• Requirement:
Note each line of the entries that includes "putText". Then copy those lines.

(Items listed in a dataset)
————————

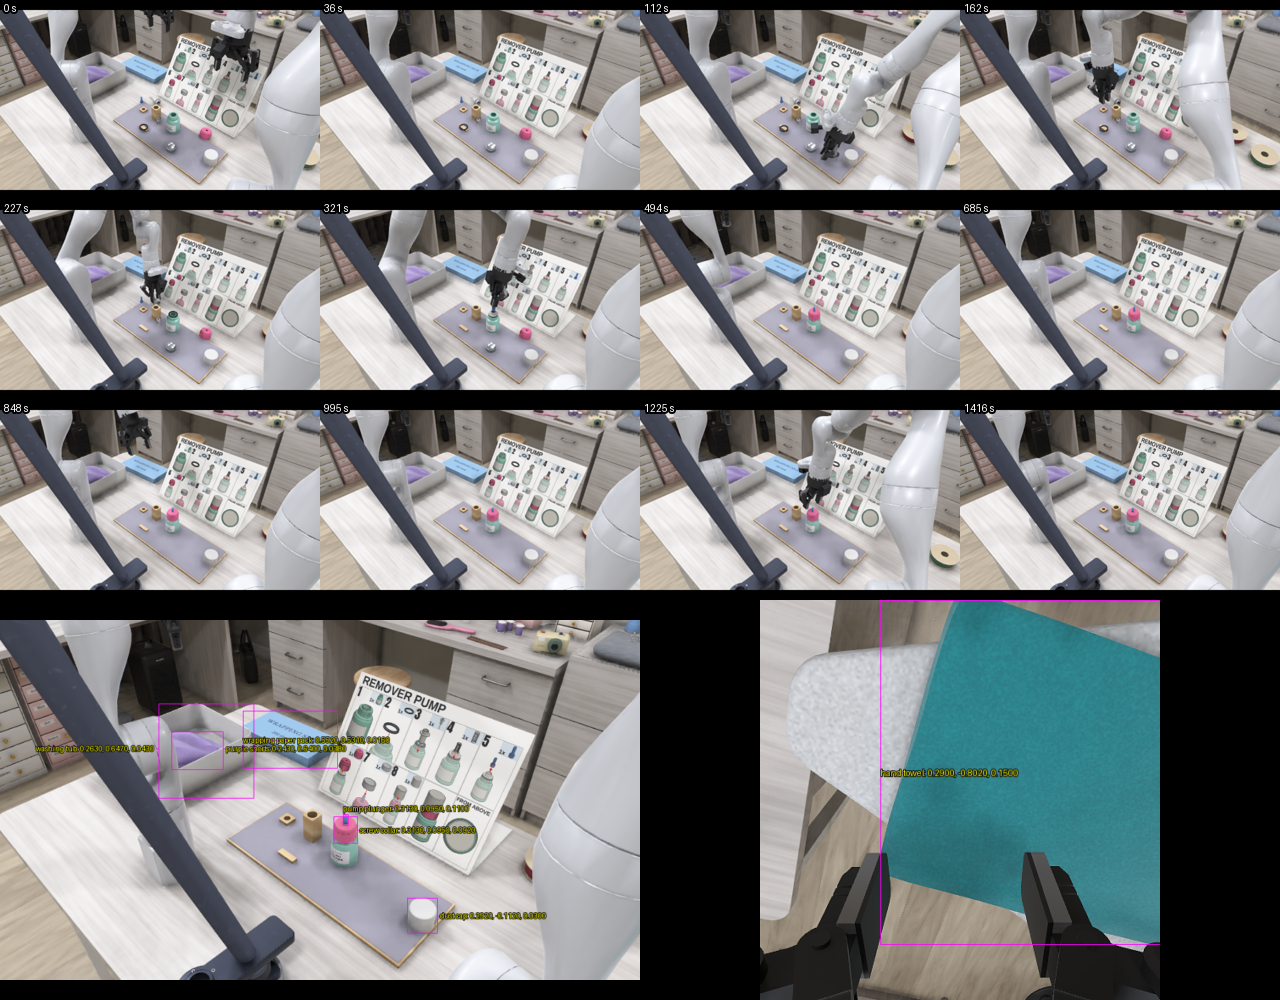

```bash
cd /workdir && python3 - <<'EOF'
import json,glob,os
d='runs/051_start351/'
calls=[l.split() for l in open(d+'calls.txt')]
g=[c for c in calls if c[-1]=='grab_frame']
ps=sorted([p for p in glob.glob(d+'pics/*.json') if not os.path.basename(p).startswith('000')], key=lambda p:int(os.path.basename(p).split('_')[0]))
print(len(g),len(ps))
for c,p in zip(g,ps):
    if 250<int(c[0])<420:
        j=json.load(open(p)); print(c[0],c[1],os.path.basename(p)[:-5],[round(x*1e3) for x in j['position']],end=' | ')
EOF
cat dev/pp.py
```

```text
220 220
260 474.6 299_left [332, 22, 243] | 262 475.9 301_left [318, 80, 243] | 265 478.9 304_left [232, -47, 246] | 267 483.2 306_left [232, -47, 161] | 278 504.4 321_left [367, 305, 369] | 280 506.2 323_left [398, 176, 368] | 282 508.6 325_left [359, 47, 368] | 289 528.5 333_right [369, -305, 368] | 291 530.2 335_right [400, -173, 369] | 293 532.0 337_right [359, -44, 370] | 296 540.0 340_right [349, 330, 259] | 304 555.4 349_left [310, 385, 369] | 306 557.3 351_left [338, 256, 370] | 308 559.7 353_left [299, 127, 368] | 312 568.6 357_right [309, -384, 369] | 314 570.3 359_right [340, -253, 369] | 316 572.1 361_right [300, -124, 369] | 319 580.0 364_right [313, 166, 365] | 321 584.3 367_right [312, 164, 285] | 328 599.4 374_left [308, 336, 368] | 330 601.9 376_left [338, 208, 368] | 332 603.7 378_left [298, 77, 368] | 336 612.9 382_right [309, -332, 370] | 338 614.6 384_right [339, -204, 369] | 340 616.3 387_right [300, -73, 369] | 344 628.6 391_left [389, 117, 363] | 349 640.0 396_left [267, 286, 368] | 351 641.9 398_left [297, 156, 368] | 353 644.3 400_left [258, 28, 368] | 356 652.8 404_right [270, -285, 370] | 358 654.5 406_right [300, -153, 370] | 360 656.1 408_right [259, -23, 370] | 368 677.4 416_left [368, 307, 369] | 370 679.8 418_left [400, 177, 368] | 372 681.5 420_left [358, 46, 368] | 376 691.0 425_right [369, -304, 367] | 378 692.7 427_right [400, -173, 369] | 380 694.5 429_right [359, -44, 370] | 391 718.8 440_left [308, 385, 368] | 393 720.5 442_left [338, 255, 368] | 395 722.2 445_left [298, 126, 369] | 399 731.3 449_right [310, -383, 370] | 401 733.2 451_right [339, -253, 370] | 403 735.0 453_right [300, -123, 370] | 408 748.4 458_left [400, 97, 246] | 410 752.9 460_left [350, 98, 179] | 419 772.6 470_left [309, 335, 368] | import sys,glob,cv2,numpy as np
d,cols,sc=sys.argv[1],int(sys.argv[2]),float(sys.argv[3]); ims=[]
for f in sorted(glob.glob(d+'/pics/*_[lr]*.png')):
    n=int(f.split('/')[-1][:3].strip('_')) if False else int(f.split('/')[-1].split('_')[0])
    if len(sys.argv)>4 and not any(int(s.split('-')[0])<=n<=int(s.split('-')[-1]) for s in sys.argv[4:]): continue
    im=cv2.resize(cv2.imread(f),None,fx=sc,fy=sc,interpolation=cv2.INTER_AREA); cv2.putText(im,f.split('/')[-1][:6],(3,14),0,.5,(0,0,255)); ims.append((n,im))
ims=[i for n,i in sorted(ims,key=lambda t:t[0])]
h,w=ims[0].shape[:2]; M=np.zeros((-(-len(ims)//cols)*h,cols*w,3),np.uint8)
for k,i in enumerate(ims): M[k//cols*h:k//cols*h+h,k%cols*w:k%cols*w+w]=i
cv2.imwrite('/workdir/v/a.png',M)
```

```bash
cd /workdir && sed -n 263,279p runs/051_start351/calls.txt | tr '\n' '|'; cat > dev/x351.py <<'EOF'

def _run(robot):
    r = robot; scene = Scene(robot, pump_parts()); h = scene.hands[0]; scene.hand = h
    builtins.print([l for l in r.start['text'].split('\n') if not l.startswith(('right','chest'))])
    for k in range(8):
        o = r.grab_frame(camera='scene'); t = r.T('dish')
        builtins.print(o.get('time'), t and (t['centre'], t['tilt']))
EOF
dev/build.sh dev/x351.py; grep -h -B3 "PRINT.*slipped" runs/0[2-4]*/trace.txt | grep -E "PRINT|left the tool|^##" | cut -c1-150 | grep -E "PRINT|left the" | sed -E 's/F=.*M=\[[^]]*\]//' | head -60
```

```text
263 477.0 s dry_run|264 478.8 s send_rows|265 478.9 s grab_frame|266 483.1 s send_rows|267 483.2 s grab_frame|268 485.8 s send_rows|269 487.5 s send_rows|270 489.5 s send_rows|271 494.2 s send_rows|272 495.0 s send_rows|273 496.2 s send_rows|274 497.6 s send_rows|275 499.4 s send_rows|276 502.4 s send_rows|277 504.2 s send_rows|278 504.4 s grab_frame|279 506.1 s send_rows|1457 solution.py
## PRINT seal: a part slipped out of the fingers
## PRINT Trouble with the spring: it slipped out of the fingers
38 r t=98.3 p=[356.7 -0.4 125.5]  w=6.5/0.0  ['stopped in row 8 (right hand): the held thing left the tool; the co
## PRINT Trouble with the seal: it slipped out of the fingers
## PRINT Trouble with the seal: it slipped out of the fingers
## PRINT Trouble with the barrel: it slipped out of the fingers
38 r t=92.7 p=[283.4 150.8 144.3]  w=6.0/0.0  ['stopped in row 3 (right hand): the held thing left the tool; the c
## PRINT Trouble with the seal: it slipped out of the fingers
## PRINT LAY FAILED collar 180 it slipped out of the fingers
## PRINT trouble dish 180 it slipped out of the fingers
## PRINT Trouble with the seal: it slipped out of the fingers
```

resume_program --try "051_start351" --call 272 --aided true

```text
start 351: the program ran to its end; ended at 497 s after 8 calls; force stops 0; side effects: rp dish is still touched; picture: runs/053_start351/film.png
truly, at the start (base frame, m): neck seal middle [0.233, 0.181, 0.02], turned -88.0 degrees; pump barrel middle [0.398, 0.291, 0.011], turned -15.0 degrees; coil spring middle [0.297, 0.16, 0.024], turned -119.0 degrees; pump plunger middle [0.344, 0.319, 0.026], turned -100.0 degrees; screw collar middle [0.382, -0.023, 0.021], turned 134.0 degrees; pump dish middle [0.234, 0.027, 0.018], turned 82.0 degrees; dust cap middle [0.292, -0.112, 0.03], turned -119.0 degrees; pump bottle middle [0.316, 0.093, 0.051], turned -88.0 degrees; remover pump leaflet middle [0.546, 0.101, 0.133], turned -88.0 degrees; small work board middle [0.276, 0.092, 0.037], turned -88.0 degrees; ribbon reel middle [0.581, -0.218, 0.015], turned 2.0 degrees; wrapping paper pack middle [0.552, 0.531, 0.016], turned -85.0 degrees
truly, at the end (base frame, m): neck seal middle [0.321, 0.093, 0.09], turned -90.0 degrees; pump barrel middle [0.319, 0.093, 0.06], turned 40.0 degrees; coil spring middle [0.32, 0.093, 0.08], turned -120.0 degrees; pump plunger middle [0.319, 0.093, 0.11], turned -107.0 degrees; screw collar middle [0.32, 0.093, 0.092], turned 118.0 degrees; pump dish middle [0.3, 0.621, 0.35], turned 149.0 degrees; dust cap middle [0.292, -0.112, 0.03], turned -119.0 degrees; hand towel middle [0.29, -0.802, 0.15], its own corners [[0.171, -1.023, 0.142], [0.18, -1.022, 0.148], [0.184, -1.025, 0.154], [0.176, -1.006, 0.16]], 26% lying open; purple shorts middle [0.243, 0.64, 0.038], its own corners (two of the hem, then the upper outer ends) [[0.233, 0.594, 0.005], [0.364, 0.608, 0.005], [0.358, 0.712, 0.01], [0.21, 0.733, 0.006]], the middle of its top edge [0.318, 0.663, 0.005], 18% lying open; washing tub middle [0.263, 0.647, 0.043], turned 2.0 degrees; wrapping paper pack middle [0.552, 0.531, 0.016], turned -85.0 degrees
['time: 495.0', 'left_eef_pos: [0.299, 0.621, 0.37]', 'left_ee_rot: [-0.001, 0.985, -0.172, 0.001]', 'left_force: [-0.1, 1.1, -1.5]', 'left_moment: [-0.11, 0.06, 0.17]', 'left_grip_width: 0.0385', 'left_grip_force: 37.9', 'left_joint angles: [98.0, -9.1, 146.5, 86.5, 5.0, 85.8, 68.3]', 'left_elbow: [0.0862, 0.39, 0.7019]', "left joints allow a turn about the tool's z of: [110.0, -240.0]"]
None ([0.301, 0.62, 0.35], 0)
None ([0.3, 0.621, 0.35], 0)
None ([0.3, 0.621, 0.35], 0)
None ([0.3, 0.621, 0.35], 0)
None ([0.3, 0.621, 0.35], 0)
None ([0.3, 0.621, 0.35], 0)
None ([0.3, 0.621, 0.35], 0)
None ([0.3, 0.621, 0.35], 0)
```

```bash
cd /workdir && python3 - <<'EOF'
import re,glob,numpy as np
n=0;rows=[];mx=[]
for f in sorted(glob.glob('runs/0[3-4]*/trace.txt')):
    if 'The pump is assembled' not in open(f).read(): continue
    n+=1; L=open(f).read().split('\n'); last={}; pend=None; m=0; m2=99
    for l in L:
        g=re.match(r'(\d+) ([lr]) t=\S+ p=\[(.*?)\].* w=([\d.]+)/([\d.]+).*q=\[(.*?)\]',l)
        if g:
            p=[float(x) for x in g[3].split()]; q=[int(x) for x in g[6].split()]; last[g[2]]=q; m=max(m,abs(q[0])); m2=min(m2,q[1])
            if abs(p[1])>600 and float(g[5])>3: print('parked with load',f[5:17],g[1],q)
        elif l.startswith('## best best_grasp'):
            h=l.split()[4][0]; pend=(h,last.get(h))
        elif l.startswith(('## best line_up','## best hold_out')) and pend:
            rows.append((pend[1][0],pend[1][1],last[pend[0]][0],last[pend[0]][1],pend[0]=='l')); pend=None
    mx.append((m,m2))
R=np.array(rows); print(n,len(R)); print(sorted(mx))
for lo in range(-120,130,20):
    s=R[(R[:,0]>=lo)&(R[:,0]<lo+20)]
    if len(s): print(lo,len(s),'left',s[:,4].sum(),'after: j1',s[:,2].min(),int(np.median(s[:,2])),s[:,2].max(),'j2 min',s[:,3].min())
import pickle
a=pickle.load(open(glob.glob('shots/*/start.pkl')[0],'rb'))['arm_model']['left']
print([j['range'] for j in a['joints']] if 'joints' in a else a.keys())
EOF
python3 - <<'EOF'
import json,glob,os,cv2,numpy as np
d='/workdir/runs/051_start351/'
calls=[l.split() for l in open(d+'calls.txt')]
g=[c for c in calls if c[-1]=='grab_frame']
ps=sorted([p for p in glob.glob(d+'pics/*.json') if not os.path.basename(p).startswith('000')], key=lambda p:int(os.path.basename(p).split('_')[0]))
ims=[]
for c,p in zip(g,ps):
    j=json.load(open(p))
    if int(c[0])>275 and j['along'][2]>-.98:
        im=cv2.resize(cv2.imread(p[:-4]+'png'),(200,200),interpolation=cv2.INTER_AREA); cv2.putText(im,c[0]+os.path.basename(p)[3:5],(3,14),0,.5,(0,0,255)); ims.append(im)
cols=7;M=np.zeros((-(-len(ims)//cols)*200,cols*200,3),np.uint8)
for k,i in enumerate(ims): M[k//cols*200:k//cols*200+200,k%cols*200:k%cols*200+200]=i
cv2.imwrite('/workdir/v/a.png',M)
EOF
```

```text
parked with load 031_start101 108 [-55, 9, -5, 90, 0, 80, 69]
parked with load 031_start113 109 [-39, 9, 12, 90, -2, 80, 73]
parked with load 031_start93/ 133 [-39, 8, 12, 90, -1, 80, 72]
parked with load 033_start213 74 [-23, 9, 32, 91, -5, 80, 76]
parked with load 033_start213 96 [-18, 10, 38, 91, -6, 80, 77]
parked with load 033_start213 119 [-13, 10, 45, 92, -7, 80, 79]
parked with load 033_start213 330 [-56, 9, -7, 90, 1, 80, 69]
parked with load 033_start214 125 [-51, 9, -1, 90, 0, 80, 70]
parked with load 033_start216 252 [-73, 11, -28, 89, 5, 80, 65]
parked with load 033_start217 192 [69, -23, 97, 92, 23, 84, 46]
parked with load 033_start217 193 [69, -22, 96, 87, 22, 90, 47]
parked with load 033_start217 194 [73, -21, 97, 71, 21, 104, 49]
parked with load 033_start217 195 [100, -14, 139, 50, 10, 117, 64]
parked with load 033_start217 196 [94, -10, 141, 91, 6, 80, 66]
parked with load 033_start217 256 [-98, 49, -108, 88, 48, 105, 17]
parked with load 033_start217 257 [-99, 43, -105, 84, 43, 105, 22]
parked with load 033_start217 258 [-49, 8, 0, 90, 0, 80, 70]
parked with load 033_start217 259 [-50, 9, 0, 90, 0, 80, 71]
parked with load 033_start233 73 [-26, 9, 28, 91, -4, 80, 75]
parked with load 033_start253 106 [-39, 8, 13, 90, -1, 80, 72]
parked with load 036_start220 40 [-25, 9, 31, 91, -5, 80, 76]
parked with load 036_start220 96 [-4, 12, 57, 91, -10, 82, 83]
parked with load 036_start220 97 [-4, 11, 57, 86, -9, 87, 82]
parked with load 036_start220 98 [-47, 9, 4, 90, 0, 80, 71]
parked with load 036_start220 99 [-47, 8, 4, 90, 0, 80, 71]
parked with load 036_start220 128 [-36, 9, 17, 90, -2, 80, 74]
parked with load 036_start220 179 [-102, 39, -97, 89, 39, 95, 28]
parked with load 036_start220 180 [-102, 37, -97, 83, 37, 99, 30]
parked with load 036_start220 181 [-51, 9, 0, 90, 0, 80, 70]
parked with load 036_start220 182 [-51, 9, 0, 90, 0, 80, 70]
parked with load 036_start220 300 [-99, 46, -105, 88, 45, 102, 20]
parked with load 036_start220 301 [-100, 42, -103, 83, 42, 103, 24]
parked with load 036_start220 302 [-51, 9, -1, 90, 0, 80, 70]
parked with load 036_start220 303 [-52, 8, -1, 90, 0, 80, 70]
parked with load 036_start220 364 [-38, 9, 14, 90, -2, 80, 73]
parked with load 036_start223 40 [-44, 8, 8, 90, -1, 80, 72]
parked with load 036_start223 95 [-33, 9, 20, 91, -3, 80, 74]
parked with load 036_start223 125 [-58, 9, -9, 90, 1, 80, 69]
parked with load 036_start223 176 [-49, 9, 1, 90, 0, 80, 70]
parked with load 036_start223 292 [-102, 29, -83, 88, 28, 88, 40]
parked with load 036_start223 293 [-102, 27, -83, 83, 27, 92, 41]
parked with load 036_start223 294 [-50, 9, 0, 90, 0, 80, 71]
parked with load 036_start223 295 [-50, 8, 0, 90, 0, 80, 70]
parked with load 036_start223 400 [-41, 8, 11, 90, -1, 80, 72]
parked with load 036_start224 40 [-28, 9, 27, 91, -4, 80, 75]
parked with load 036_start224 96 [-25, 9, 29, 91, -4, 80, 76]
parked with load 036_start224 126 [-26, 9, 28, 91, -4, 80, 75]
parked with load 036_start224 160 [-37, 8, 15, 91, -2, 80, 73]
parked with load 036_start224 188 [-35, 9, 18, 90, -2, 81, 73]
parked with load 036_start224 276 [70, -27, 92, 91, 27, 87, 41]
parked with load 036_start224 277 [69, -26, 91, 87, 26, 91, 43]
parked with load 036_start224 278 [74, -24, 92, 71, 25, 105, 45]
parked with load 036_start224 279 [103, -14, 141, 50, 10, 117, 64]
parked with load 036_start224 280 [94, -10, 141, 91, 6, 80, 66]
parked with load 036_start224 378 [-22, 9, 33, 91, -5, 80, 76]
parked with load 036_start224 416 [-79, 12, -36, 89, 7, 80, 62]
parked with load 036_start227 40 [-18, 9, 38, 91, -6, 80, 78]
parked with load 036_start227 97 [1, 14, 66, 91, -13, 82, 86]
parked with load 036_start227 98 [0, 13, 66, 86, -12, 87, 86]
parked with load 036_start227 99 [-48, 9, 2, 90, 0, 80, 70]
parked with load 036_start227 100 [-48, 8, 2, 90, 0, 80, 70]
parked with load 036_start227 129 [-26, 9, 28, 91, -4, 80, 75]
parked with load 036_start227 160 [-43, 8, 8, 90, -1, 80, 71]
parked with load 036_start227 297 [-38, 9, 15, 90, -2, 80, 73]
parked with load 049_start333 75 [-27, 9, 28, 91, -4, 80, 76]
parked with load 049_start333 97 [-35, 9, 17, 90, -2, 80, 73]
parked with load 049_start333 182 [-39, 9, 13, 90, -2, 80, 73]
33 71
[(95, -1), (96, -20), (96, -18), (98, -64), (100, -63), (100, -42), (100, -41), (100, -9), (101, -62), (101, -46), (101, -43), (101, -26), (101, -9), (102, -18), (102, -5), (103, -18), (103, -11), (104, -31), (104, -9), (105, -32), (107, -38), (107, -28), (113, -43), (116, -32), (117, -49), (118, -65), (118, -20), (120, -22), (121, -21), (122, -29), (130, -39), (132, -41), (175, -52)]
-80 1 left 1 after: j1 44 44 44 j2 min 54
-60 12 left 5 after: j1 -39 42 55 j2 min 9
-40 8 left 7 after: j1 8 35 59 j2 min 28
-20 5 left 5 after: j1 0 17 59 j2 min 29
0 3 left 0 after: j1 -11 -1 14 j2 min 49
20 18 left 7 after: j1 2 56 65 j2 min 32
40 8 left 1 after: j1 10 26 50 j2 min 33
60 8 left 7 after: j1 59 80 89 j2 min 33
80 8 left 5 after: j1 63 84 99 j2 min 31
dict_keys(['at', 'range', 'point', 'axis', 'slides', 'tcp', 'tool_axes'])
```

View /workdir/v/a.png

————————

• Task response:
    im=cv2.resize(cv2.imread(f),None,fx=sc,fy=sc,interpolation=cv2.INTER_AREA); cv2.putText(im,f.split('/')[-1][:6],(3,14),0,.5,(0,0,255)); ims.append((n,im))
        im=cv2.resize(cv2.imread(p[:-4]+'png'),(200,200),interpolation=cv2.INTER_AREA); cv2.putText(im,c[0]+os.path.basename(p)[3:5],(3,14),0,.5,(0,0,255)); ims.append(im)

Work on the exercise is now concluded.